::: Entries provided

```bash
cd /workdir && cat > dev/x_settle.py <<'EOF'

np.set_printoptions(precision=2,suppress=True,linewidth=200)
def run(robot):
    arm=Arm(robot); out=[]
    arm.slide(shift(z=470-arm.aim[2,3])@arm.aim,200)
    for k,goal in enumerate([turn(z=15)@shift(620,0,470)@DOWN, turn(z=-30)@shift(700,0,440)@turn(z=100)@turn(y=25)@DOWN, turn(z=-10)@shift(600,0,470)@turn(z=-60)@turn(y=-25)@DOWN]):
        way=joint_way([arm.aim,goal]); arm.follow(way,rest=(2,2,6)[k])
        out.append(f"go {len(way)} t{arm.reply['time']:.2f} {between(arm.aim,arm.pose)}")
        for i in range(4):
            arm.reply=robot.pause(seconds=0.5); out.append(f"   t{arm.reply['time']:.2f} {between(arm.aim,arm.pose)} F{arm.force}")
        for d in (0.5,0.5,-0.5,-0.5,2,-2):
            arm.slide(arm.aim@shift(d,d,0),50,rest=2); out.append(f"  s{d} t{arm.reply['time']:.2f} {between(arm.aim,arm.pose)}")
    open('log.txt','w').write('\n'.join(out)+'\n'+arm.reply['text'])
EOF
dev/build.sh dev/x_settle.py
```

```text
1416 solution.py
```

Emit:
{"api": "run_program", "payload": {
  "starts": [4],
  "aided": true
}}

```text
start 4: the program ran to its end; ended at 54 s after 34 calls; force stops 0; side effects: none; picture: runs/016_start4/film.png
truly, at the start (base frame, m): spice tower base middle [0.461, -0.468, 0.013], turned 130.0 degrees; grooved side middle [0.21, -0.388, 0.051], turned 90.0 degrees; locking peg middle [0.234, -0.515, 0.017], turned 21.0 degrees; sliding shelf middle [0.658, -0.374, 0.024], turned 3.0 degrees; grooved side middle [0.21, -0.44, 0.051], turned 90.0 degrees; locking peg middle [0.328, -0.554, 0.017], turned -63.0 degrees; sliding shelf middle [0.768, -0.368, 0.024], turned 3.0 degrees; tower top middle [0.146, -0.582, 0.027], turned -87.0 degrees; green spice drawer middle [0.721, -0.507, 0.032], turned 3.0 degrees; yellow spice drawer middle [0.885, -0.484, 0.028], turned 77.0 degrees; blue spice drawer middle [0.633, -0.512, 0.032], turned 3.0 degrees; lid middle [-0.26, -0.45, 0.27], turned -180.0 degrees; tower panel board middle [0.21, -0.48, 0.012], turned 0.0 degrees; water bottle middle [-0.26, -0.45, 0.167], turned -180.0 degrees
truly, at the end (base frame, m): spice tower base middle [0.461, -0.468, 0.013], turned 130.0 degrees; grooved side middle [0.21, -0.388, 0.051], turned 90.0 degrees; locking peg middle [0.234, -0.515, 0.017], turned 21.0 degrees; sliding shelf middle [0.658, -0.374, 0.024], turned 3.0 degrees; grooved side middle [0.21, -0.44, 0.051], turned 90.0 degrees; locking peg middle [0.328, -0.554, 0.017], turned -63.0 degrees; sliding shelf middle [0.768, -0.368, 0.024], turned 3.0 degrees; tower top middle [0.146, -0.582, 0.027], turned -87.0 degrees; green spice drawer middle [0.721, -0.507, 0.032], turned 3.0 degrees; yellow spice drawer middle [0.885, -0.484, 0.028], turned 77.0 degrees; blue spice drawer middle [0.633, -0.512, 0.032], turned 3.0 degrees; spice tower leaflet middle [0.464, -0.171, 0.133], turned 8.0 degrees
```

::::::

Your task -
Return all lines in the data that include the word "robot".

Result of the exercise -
def run(robot):
    arm=Arm(robot); out=[]
            arm.reply=robot.pause(seconds=0.5); out.append(f"   t{arm.reply['time']:.2f} {between(arm.aim,arm.pose)} F{arm.force}")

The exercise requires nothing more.